Refugees International documented the case of a Salvadoran who gained protection from deportation to his home country under the Convention Against Torture. The United States sent him to Mexico, which eventually helped return him to El Salvador, where he was subsequently imprisoned in the country's most famous prison.
This week, an appeals court allowed the Trump administration to continue deporting immigrants to countries other than their countries of origin. Last year, he sent a Cuban migrant about 10,000 miles away, to the African kingdom of Eswatini.
That means more buses are likely to arrive in Villahermosa, depositing deportees still dressed in prison sweatshirts.
People like Mauricio De León, 50, who was born in Guatemala and was taken by his mother to the United States when he was one year old. She lost custody of him and he grew up in the foster system in Long Beach.
De León was ordered deported in 2007 after serving prison time for drug trafficking. He was deported last year. Mexico tried to send him to Guatemala, but Guatemala said it had no records of him. And so he is essentially stateless, surviving on the savings he accumulated as a truck driver in California.
He rents a small apartment on the roof, which he shares with other deportees his age or older.
They spend their days smoking cigarettes, watching movies, and reminiscing about life in America.
“I miss hamburgers,” De León said.
“I miss pizza,” said Miguel Martínez Cruz, 65, a Cuban deportee blind in one eye.
“I miss the beach,” De León said.
They don't have hot water. No job prospects. “It's the same bad day over and over again,” he said.
Lázara Santana, 57, emigrated to the United States from Cuba when she was 11 years old.
She lost her refugee status 20 years ago for selling drugs. His only son, he said, is a Marine who served multiple tours in Afghanistan and voted for Trump.

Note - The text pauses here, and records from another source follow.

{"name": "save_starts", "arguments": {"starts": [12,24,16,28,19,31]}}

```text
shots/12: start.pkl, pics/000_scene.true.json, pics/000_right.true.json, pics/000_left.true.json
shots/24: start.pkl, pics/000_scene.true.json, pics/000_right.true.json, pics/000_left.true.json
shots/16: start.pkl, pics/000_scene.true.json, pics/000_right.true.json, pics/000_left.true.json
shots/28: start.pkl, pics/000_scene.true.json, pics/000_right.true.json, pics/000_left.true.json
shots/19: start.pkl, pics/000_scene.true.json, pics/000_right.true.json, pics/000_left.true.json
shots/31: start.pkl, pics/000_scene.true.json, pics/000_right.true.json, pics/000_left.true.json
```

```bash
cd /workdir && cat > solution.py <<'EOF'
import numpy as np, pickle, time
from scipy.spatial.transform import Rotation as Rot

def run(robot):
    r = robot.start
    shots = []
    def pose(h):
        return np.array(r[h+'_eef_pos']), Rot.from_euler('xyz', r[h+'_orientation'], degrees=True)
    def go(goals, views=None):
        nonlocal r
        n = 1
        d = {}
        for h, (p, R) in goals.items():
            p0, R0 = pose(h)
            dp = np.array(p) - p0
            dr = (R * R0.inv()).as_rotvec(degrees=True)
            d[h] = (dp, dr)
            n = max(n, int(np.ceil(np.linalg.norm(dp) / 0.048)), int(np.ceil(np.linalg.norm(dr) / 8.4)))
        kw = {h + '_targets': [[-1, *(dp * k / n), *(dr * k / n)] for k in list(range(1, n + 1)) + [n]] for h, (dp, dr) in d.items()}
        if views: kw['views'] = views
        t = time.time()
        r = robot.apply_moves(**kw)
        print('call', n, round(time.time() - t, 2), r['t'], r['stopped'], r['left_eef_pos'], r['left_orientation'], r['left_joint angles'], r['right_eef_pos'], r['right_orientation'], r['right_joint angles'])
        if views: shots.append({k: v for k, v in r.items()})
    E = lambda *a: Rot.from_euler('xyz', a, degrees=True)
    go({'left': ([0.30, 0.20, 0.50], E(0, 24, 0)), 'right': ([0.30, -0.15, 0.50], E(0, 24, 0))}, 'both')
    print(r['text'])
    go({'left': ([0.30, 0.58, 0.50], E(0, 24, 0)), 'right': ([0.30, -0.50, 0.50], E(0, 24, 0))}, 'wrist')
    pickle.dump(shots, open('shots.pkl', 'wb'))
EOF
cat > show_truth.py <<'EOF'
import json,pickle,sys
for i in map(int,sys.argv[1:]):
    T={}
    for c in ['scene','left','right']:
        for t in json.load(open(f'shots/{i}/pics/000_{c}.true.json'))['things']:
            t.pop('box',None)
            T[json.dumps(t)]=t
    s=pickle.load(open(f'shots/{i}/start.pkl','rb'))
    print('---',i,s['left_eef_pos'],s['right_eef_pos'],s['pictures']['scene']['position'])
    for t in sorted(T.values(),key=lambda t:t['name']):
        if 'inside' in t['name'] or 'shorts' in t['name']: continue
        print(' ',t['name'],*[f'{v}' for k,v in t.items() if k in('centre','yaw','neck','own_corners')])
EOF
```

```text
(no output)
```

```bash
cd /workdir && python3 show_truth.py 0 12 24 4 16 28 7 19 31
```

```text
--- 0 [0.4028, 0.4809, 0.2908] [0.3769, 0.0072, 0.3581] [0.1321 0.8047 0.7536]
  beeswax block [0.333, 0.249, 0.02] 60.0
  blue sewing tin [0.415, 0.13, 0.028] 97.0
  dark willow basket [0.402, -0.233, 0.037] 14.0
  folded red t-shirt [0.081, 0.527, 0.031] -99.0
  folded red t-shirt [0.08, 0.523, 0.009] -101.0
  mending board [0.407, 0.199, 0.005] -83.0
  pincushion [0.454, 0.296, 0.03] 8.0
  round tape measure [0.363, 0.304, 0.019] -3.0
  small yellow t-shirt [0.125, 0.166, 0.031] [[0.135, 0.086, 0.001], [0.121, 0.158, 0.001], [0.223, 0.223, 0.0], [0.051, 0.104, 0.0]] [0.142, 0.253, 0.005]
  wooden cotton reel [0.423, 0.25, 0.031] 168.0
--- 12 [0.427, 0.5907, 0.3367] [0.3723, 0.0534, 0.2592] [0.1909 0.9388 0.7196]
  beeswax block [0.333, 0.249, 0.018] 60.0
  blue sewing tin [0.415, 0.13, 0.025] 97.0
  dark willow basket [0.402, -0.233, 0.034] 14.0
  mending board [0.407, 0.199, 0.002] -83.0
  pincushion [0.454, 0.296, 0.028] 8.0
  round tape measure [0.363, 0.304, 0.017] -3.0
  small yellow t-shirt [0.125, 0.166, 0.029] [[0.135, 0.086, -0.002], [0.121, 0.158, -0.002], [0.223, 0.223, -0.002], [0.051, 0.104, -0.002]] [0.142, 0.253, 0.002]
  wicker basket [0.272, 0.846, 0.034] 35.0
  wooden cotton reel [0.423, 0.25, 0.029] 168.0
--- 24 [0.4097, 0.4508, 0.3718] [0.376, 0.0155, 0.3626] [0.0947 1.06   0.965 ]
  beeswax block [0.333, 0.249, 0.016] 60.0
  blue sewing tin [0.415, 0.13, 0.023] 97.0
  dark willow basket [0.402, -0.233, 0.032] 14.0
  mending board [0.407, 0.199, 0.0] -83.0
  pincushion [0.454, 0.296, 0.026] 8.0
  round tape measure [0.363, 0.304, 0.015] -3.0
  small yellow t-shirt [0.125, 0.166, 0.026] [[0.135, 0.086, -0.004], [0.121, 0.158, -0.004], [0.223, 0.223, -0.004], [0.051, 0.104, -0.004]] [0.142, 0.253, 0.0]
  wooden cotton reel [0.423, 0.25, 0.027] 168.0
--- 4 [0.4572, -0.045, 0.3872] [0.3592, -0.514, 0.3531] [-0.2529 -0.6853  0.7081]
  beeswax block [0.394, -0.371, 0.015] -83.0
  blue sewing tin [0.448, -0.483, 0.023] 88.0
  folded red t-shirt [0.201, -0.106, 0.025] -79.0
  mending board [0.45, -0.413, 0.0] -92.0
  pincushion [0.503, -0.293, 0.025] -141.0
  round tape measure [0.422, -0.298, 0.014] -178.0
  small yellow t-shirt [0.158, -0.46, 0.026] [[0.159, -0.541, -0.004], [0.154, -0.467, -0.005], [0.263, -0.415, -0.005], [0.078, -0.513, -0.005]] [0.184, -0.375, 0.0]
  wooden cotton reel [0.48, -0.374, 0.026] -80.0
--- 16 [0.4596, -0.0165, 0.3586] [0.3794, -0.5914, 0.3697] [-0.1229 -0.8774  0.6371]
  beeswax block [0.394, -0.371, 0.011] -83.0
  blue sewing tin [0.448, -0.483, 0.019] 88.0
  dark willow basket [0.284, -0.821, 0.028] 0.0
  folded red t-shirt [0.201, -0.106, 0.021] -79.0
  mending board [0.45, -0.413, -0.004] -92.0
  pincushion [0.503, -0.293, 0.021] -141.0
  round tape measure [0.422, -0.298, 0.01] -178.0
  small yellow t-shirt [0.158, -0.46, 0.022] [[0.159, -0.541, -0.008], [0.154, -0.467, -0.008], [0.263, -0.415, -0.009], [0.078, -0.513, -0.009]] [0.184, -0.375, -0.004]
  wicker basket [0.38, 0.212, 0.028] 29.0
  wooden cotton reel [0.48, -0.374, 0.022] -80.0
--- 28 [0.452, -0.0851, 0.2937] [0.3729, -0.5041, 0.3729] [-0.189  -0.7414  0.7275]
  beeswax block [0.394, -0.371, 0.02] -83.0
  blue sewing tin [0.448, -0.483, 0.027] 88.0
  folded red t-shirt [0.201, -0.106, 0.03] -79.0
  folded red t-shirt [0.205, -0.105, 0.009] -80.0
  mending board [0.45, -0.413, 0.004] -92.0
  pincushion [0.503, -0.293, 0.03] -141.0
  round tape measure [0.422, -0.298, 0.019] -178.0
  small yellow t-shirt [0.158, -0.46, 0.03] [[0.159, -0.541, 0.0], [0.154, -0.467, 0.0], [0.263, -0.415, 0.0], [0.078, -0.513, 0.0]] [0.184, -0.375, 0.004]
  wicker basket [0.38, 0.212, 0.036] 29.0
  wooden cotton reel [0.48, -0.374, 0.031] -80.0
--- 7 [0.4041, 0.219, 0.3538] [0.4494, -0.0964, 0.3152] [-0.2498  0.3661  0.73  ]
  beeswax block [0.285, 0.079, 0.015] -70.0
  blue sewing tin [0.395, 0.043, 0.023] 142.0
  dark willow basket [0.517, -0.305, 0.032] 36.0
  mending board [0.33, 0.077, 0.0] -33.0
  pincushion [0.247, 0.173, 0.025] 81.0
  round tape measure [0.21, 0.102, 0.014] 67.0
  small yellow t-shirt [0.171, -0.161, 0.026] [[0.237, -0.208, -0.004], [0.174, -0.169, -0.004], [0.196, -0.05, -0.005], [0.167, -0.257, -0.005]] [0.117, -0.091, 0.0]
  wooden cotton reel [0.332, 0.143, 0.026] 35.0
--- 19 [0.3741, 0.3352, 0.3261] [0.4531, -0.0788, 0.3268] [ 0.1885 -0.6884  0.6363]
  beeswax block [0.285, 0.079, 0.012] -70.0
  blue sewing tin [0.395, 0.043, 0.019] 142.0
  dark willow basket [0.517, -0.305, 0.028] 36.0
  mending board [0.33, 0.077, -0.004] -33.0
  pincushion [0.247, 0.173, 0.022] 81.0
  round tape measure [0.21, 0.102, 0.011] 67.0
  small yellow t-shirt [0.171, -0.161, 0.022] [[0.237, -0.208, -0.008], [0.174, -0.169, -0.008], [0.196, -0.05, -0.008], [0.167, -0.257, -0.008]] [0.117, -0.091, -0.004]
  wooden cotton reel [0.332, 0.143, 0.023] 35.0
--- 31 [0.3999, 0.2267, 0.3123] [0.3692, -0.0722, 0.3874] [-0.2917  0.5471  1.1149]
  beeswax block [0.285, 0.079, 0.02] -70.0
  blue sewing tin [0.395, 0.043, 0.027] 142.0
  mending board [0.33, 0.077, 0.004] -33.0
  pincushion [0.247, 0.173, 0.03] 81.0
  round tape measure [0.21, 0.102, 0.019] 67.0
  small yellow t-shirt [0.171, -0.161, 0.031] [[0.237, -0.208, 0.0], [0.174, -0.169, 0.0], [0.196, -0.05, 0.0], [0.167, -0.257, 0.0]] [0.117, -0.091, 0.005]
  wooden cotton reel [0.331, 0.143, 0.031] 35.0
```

Lázara Santana, a Cuban deported to Mexico from the United States, said her only son is a Marine who served in several missions in Afghanistan.
For two decades, he visited an Immigration and Customs Enforcement office annually to verify his parole. This fall she was arrested.
He said immigration officials gave him an option for deportation: “You can go to the Congo or Mexico.”
He sleeps in a shared room that he rents with money sent to him by his partner in the United States. She has not requested refugee status in Mexico. He said he is afraid to leave the house.
“I go to sleep crying and I wake up crying,” she said. “This feels like a nightmare and I can't wake up.”
Times researcher Cary Schneider in Los Angeles contributed to this report.